The conflict between the two South Caucasus nations over the disputed territory of Nagorno-Karabakh has been ongoing for decades. The territory is primarily populated and controlled by ethnic Armenians, but is internationally recognized as part of Azerbaijan. In the most recent conflict, Azerbaijan reclaimed territory that was internationally recognized as part of Azerbaijan but had been controlled by Armenia since the early 1990s.
Svante Cornell, director of the Institute for Security and Development Policy, told Jewish Insider that the latest fighting came from the confluence of multiple factors, including Azeri frustration with a lack of progress in negotiations, increased Turkish backing for Azerbaijan and new Armenian leadership, which pulled out of peace talks.
Speaking to JI in the weeks before the peace agreement, both Azerbaijan and Armenia’s ambassadors to the United States blamed the other country for the conflict.
“At no point has Azerbaijan attacked Armenia. We have never crossed anybody’s borders.
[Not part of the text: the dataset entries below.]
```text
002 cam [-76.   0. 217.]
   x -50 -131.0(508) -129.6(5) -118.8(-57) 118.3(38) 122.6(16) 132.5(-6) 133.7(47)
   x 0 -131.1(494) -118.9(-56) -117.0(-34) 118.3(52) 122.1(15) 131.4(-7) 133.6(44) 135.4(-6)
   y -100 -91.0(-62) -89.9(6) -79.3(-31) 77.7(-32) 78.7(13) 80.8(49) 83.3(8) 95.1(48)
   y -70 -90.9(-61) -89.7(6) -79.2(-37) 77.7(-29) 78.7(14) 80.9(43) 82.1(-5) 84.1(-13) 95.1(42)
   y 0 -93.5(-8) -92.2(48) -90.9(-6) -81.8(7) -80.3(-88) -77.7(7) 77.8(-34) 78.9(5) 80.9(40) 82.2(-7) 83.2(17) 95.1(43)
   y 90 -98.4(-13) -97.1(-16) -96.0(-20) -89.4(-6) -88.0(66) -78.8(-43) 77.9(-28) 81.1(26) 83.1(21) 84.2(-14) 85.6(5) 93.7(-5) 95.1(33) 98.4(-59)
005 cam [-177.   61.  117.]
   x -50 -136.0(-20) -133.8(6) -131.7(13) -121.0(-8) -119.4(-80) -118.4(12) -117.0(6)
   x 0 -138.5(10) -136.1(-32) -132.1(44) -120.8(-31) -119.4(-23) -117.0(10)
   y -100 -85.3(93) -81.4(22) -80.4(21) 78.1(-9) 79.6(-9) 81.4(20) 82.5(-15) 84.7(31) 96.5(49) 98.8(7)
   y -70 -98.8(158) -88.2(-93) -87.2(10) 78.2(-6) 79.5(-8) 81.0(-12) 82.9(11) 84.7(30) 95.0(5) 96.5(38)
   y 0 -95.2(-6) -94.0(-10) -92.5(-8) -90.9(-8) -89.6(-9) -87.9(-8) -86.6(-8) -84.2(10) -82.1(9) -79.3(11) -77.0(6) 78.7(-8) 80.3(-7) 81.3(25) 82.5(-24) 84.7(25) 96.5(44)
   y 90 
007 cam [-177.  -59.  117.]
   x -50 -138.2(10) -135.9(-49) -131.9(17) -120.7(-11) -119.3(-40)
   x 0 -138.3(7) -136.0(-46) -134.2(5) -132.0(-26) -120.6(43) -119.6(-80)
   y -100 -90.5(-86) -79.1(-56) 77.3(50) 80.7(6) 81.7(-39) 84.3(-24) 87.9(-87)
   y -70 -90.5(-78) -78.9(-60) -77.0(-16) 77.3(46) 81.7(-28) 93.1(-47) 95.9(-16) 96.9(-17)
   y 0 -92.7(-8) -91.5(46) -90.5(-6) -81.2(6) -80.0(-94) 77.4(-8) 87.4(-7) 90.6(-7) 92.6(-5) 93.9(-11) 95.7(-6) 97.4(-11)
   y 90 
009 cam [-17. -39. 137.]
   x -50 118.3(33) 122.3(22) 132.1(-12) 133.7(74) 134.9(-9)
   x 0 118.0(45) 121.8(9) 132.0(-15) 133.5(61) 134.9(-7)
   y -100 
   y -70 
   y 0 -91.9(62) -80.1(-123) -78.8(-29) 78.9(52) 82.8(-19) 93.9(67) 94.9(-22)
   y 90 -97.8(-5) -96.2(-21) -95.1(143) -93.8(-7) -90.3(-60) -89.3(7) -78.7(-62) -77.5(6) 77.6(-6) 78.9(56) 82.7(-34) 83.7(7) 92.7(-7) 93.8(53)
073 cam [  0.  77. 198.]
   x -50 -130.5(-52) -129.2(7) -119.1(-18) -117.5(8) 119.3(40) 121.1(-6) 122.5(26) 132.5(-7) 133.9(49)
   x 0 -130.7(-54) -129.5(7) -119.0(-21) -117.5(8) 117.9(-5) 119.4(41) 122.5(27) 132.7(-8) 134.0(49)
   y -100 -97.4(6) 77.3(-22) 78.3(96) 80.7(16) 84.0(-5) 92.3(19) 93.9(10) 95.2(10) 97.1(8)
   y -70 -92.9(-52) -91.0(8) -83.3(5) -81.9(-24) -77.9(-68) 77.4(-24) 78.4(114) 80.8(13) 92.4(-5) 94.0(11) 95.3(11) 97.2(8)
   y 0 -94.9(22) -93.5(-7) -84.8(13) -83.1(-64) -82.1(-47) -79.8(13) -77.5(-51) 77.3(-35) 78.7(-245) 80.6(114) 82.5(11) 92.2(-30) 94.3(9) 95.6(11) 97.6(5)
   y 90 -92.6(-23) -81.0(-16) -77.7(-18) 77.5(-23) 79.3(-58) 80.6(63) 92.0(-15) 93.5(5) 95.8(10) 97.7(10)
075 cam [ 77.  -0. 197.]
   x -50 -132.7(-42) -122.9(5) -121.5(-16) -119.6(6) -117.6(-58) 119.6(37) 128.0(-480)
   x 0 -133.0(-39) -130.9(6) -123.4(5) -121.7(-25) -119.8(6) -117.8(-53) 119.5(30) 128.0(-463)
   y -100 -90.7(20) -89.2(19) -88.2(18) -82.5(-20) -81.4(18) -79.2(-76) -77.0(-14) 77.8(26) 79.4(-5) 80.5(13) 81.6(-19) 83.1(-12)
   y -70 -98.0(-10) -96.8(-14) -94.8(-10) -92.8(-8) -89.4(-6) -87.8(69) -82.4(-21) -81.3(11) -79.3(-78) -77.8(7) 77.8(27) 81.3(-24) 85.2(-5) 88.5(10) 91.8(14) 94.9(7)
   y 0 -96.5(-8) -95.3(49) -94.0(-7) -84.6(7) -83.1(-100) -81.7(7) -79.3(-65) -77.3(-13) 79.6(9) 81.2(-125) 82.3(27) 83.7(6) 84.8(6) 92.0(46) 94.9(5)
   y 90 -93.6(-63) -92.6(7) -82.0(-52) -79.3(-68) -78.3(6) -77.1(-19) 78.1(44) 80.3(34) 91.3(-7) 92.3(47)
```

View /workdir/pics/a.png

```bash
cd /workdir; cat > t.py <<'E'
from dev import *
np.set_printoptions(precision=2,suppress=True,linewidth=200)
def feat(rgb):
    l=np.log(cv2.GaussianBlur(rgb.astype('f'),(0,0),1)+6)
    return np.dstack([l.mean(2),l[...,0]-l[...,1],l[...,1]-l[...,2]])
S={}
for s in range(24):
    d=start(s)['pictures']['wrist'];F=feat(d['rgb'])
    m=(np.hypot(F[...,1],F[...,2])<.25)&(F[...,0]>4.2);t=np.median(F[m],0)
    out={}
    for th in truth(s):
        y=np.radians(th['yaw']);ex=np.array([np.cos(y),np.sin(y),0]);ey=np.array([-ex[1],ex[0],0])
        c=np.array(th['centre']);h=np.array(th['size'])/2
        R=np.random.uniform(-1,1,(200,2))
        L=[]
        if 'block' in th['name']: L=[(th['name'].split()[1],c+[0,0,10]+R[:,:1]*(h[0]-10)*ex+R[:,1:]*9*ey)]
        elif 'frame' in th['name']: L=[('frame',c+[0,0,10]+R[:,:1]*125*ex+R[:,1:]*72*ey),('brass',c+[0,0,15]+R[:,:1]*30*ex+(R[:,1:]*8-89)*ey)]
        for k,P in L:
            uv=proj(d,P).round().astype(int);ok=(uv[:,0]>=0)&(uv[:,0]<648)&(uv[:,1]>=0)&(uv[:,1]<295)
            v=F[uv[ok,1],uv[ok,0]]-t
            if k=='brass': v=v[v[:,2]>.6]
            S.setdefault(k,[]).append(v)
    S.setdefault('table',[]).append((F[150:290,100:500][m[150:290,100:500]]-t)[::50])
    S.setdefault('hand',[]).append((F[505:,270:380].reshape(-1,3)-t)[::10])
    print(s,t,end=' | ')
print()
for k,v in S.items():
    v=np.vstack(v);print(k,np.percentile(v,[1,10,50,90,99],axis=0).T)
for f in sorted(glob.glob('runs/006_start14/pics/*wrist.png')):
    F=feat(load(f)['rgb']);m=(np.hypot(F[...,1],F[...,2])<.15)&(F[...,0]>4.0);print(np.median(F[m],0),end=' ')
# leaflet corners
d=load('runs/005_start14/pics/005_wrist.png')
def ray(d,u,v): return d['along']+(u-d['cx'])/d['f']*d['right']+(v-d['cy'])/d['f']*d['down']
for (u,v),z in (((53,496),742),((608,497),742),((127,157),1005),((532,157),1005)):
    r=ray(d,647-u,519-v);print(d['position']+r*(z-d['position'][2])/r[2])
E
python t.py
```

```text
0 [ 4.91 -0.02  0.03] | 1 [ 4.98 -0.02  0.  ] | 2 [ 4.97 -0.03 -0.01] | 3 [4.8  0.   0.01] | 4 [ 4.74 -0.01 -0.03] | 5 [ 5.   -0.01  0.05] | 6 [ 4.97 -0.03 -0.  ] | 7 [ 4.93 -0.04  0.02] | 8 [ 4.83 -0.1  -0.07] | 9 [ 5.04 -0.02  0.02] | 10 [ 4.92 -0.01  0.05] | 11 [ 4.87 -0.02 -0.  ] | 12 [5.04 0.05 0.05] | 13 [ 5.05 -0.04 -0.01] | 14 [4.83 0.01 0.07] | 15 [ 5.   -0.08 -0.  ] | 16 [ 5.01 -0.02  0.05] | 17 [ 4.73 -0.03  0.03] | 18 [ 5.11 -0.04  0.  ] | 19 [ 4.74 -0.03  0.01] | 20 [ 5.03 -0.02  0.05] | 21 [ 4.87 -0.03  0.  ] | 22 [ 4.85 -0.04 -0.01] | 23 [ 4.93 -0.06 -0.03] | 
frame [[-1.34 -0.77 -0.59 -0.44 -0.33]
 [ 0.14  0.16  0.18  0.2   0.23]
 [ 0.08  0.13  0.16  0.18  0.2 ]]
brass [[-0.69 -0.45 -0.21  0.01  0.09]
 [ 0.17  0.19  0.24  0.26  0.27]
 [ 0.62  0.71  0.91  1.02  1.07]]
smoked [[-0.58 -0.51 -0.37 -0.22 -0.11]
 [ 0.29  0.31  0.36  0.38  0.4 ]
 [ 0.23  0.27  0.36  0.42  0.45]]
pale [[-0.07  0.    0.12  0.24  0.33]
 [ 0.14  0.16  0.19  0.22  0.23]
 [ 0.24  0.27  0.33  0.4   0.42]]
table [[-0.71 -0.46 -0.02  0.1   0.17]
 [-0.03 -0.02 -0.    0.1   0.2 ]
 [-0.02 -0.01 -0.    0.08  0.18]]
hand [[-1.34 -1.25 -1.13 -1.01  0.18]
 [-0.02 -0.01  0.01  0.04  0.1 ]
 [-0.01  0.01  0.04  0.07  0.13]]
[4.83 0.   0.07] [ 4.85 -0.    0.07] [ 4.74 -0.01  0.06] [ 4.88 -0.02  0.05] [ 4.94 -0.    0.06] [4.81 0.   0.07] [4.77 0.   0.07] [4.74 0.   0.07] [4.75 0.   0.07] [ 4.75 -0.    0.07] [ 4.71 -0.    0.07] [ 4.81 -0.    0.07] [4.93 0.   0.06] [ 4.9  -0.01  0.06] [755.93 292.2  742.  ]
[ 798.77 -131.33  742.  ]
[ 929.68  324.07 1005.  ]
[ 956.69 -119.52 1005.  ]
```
This is all within Azerbaijani internationally recognized territory,” Azerbaijani Ambassador Elin Suleymanov told JI in late October. “We’re doing self-defense, we’re not attacking anybody.”
Suleymanov accused Armenia of targeting civilians with military weapons, an allegation supported by a recent Human Rights Watch report.
“Nagorno-Karabah has been attacked and is subject to aggression by Azerbaijan, Turkey and jihadist terrorists,” Armenian Ambassador Varuzhan Nersesyan told JI in early November, adding that Azerbaijan’s actions amounted to “state-sponsored terrorism.”
Suleymanov denied media reports that Azerbaijan deployed Syrian mercenaries or that the Turkish military was directly involved in the conflict.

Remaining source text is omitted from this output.